What makes this bunch of young people unique is that they don’t like themselves. It doesn’t occur to them that they deserve better – I mean that they don’t think they deserve a real shot at the good life and the help they desperately need to attain it. To complicate matters, a lot of these young people are truly damaged goods. Even though I’m in the thick of it, I have a hard time calling these things. But this makes it all the more essential that we work on the youngsters we can work with. Those ones aren’t too hard to spot to the perceptive viewer. It’s worth keeping an eye out for the corporals among the privates. And if we get them going, they can sift through their questionable peers.

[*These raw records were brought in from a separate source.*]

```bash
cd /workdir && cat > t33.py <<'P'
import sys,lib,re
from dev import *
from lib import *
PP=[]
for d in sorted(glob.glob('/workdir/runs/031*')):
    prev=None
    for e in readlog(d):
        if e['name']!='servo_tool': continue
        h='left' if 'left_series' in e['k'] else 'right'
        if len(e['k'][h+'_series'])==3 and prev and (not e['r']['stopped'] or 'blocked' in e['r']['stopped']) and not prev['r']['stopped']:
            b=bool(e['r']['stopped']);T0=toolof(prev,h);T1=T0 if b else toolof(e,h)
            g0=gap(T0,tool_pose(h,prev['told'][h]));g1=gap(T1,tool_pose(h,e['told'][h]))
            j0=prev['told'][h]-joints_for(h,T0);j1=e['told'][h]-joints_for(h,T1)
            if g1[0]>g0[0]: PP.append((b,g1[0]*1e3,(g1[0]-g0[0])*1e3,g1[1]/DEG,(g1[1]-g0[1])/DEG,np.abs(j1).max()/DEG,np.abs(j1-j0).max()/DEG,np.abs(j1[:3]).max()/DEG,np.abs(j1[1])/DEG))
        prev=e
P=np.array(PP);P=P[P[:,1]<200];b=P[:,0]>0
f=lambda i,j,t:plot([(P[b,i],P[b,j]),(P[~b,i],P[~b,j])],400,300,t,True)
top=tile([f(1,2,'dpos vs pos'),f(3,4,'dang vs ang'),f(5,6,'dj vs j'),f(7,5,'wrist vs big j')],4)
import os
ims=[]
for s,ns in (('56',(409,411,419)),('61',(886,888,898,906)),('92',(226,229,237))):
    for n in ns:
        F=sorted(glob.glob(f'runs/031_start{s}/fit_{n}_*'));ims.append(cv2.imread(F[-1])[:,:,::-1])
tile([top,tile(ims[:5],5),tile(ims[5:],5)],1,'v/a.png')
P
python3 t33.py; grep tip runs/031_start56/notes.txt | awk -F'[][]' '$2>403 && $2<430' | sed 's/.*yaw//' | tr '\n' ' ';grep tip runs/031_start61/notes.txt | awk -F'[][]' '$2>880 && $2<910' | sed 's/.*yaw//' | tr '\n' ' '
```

In an ideal world, busy adults could be busy with their business. But the times aren’t ideal. The kids are not alright. Thankfully they’re not done for. They just don’t have a high enough opinion of themselves to think they’re worth anybody’s time – they don’t even think they’re worth their own. But if you have some to spare, consider adopting one of the few you think has some potential. Give it a try even if they don’t ask (most won’t have the courage). But if we’re lucky, they, and your biological grandchildren, will thank you for the help they didn’t know how to ask for.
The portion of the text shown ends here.